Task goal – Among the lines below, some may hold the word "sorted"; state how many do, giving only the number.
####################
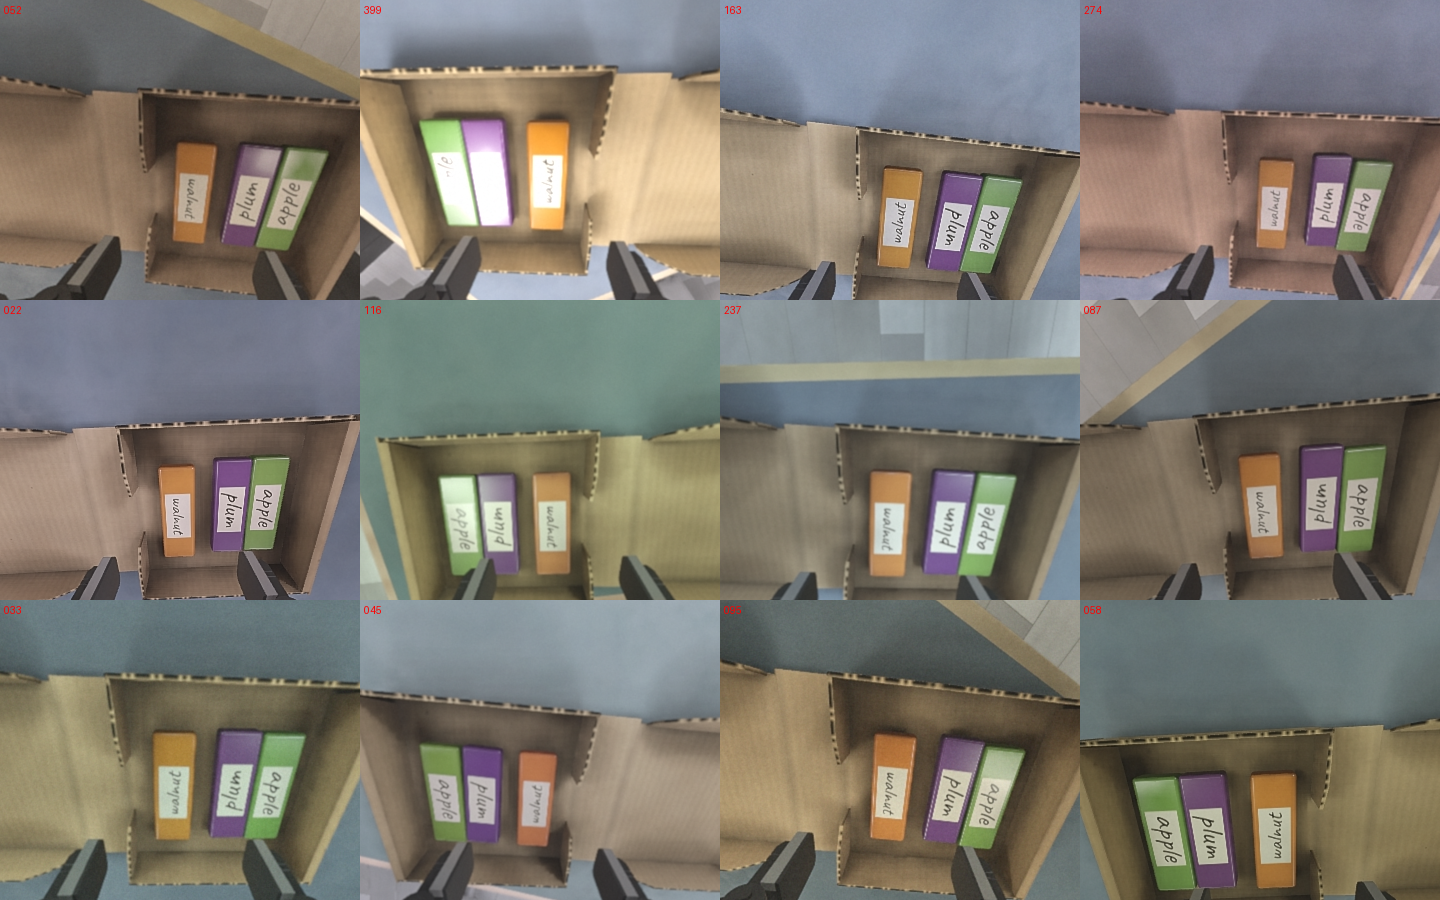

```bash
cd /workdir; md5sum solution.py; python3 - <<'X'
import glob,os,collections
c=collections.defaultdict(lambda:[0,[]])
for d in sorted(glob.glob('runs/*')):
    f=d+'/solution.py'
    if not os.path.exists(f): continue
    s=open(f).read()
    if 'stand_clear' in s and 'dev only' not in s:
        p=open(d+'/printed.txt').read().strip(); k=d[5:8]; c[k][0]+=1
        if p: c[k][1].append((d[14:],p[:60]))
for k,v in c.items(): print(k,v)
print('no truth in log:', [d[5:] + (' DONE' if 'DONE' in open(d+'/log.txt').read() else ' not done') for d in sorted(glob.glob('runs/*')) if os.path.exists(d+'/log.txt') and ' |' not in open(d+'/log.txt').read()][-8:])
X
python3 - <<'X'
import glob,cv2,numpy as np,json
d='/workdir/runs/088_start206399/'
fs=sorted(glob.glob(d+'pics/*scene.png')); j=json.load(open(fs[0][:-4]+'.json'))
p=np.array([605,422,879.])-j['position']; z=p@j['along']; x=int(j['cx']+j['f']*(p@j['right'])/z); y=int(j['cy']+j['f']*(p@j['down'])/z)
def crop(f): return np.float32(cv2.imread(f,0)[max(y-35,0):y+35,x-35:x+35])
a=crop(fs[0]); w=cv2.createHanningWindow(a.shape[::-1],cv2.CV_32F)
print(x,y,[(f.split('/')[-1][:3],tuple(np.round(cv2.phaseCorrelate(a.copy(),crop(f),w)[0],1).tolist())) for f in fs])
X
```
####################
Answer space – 3